Il n’en revenait toujours pas. Après en avoir rêvé pendant trois ans…

— En l’honneur de Tristan, déclara Michaël, qui fête ses 20 ans ce soir et qui a passé ses épreuves avec brio !

— Merci, papa, fit timidement l’intéressé, mais… je n’ai passé que la première partie, je te rappelle que les dernières sont pour janvier. Et on n’a pas encore les résultats.

— Te connaissant, ils seront bons ! ‘Faut croire en toi, fils !

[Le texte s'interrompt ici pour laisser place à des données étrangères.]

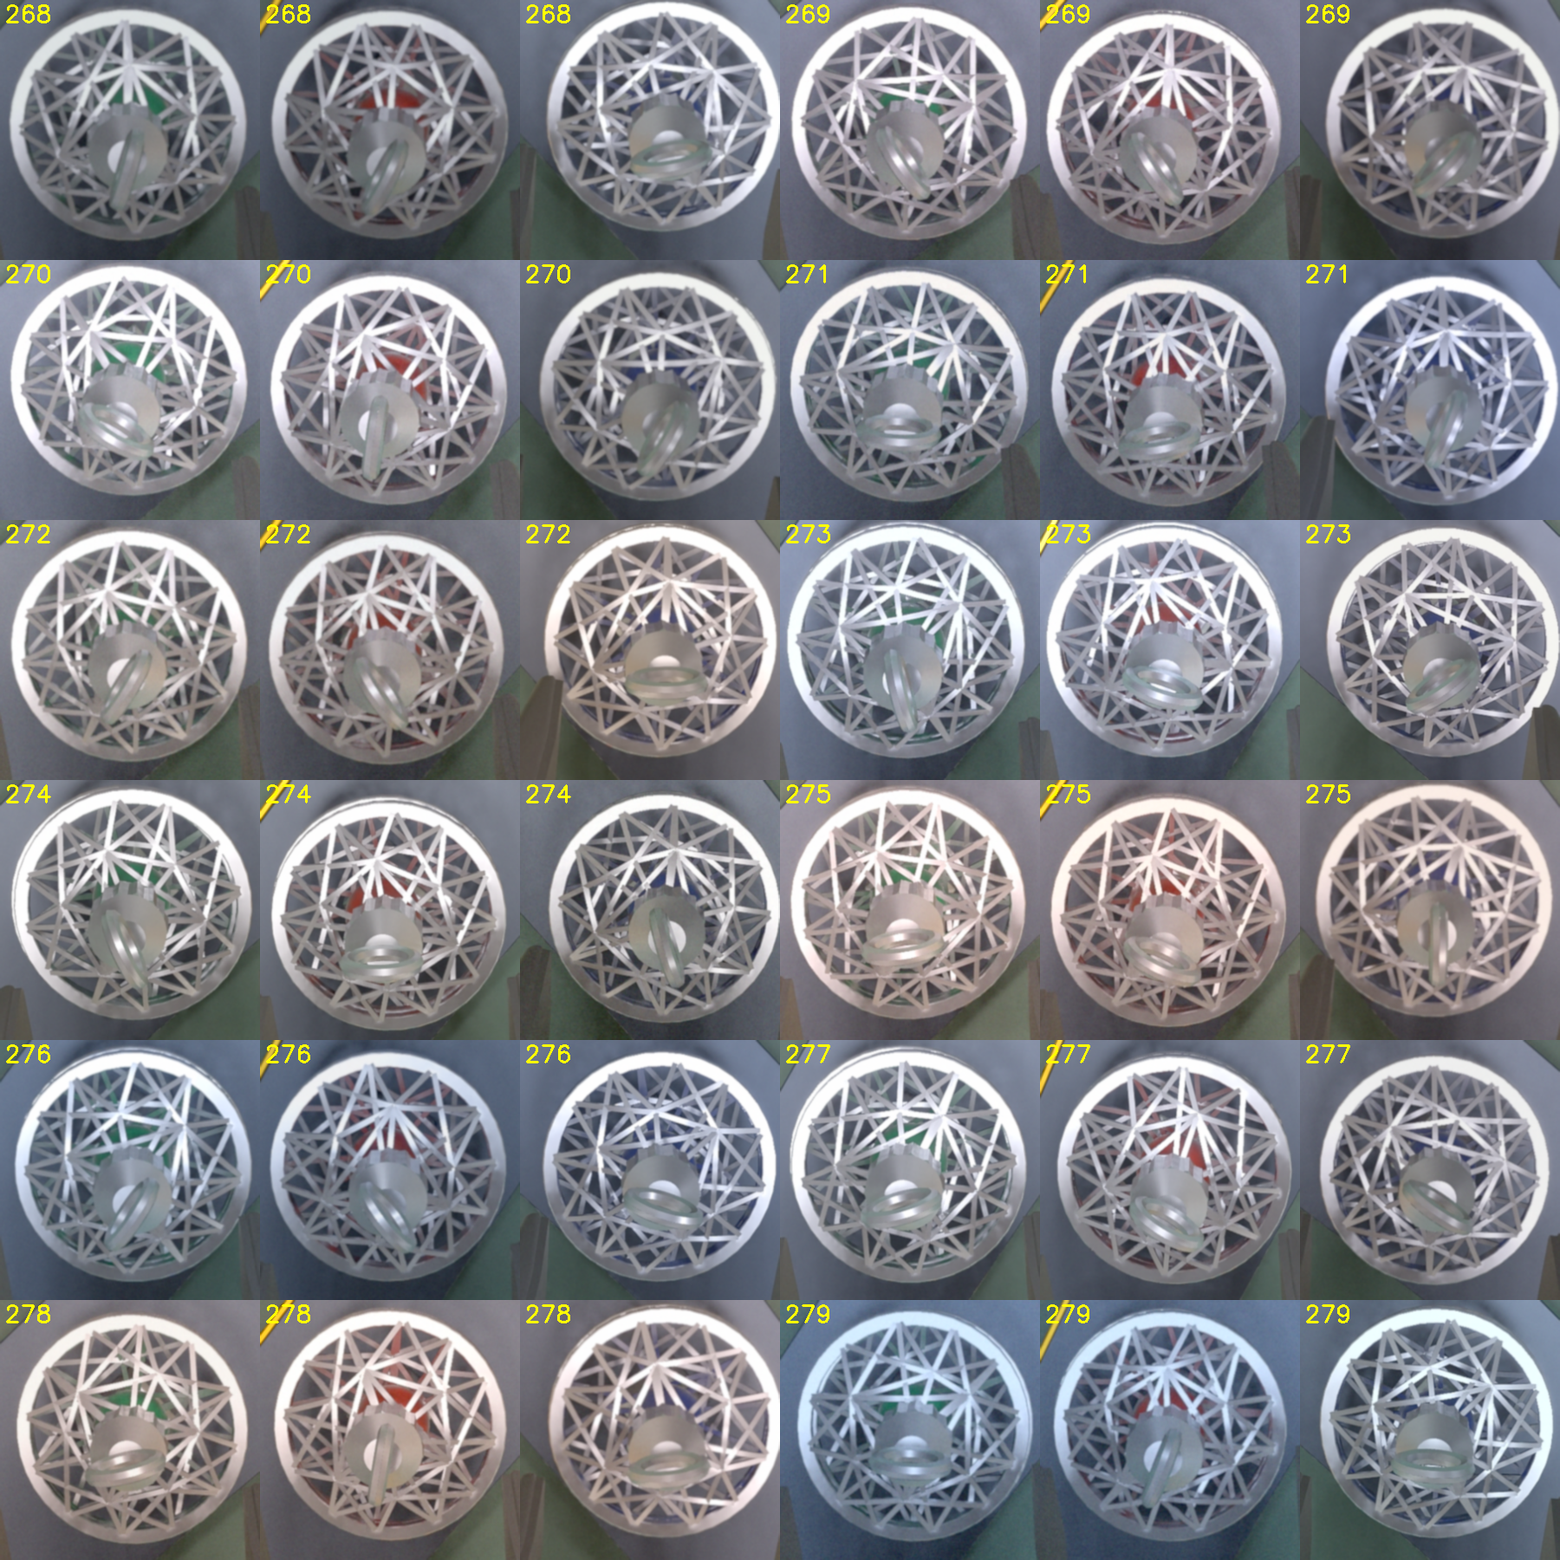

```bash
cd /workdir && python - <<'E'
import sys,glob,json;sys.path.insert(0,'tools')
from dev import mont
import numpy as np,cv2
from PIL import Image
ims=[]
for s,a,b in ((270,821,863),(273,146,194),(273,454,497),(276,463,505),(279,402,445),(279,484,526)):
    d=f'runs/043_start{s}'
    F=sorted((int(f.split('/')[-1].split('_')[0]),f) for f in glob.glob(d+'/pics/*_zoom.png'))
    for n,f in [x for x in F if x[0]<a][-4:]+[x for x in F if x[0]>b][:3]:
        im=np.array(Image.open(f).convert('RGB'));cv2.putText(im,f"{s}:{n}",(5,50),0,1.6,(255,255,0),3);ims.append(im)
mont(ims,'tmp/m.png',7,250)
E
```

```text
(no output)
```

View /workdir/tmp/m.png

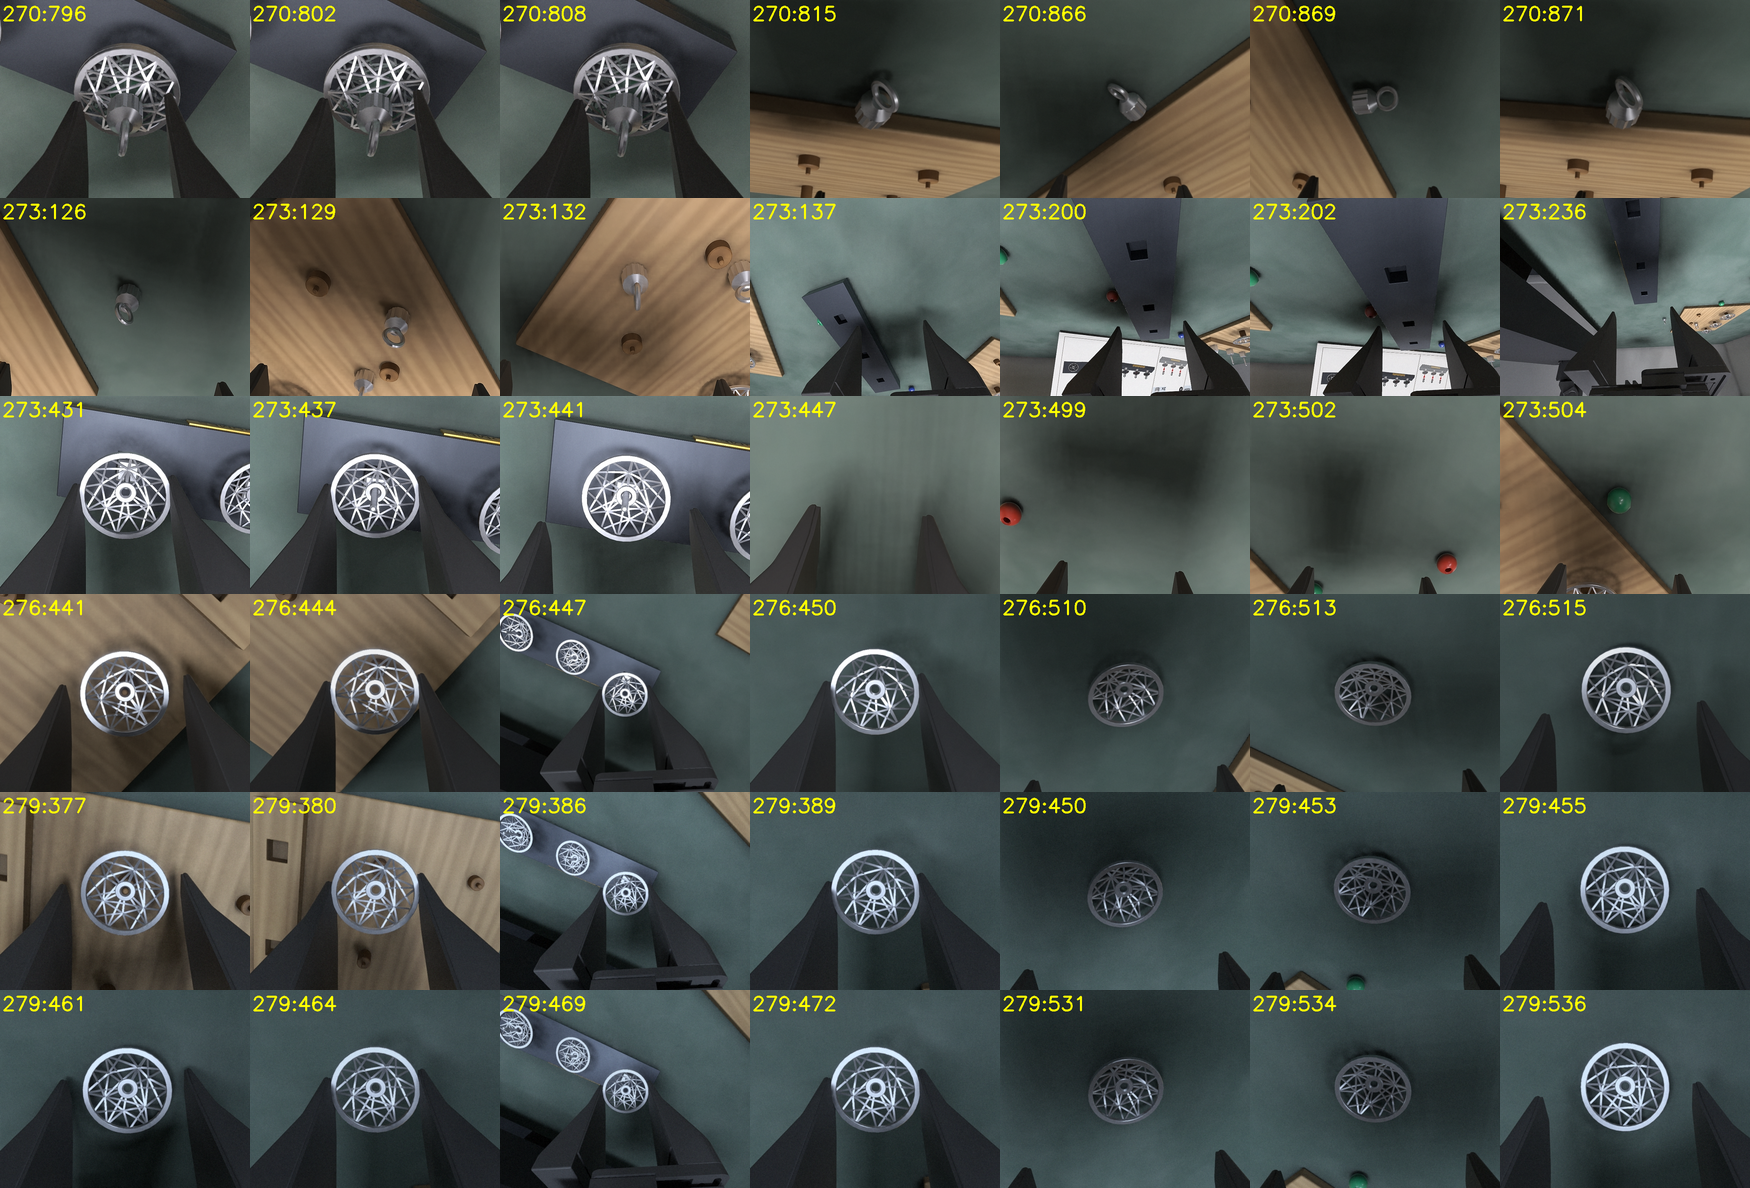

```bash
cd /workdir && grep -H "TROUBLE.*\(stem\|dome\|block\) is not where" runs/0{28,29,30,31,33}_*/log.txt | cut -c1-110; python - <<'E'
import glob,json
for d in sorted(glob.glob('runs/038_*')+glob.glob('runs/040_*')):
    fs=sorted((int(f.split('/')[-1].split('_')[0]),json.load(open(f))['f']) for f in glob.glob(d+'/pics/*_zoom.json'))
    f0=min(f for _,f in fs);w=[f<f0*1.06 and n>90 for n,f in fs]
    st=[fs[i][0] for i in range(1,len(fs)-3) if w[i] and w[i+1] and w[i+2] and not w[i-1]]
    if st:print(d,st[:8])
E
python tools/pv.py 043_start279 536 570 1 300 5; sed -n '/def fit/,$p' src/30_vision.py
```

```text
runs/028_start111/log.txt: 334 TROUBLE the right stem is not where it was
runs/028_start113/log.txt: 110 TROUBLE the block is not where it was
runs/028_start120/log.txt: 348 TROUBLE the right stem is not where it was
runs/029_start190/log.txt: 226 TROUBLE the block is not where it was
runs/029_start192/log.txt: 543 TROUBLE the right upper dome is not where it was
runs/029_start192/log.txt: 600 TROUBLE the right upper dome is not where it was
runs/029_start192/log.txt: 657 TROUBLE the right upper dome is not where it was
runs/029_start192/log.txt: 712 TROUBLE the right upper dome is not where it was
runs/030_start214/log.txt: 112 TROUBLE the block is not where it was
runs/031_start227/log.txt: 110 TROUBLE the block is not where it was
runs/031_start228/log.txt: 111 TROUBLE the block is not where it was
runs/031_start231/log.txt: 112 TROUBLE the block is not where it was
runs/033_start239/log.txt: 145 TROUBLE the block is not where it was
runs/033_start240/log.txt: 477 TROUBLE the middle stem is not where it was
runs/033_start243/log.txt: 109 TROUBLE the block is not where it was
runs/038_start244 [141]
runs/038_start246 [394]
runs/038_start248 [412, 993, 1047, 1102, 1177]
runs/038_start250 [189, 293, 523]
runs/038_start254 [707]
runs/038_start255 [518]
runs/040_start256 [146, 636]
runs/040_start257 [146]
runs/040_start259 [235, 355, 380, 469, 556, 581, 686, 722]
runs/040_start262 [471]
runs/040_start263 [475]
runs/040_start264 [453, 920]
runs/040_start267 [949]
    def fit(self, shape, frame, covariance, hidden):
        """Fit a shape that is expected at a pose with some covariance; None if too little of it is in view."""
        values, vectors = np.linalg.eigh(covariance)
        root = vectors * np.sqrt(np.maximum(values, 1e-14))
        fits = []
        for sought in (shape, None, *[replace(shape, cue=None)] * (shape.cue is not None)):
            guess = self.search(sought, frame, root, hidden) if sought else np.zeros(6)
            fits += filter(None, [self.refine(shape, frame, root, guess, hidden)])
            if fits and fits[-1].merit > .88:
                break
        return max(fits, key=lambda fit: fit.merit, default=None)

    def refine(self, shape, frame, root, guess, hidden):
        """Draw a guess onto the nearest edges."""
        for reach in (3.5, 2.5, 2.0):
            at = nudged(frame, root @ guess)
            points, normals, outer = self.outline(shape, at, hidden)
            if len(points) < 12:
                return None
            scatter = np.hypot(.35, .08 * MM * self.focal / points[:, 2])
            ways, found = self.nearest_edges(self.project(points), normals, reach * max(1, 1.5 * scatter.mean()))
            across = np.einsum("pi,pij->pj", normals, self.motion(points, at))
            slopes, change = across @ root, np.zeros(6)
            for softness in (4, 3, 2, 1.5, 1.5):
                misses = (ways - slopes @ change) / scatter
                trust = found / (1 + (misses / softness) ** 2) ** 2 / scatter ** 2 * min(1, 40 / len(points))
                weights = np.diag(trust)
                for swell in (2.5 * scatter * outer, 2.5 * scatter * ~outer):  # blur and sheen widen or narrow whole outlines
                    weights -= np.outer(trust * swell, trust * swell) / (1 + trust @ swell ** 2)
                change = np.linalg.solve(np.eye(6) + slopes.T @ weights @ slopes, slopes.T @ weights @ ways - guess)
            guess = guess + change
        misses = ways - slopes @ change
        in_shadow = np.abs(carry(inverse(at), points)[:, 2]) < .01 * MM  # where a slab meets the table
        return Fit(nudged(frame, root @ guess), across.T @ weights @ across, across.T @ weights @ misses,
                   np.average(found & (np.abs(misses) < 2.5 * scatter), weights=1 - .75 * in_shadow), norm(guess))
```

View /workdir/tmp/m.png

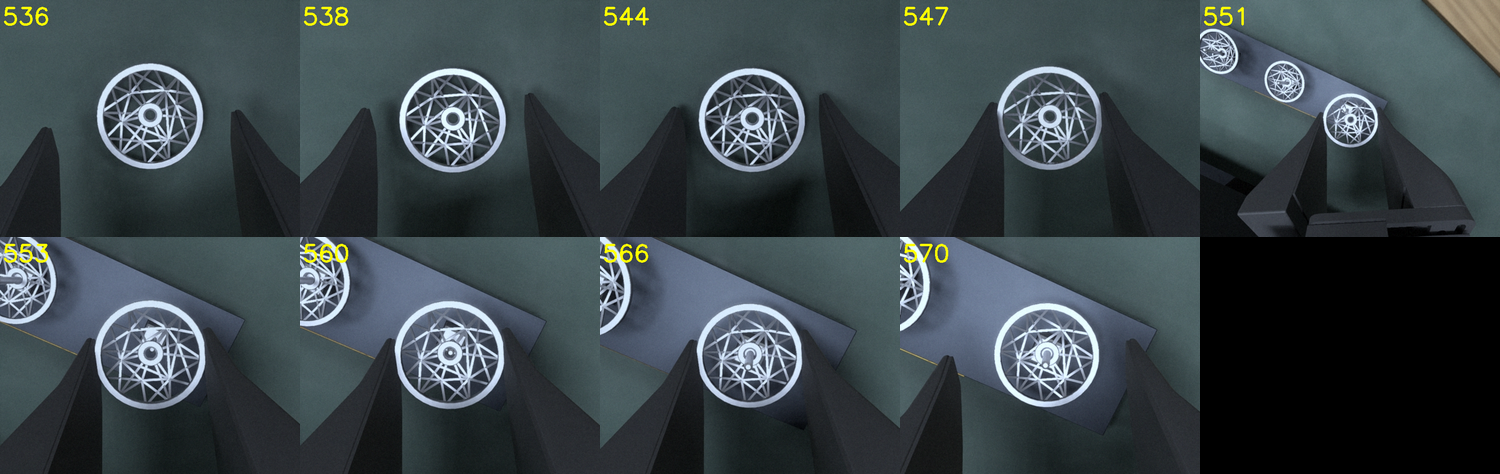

Pendant que les invités félicitaient Tristan, l’hôte remplit du champagne le verre de ceux qui en voulaient. Aux plus intéressés il raconta les détails des épreuves, ce qui ne manqua pas, comme d’habitude, de les laisser bouche bée. Un étonnement que Tristan peinait à comprendre, sa culture scientifique n’étant pas quelque chose de nouveau. Mais après tout, peut-être le voyaient-il si peu souvent que ces gens avaient le temps d’oublier cette particularité au point de le redécouvrir à chaque fois.

— Je vois que mon fils à la cote ! relança Michaël. Faites gaffe, il est casé, maintenant !

— Ah ouais ? réagit une cousine. T’as une copine ? Qui c’est ?

— Je suis sûr que c’est la blondinette sur qui il fantasme depuis le lycée, intervint une autre. C’est ça, Tristan ?

Le jeune homme approuva timidement, déclenchant un concert de cris de surprise qui lui chauffa les joues.

— Alors, comment ça s’est passé ? demanda la deuxième. Vous vous êtes fait des bisous ? Est-ce que vous…

— Laissez-le tranquille, intervint Salomé, on s’en fout, de tout ça ! Il est en couple, c’est ce qui compte. On espère que ça va durer le plus longtemps possible !

— Oui, renchérit Michaël. Nous, tout ce qu’on veut savoir, c’est combien de minots vous allez faire et comment vous allez les appeler !

Tristan sourit sans répondre, sa gêne formant un barrage invisible dans son cerveau en surchauffe. Il avait bien quelques idées, mais souhaitait d’abord en discuter avec Solène. Le couple n’avait pas encore pris le temps d’aborder la question.

Percevant son embarras, un cousin relança la conversation sur un autre sujet, autour duquel le repas se poursuivit, ce qui le libéra d’un poids.

Le temps n’y changeait décidément rien : ce genre de situation le gênait toujours autant.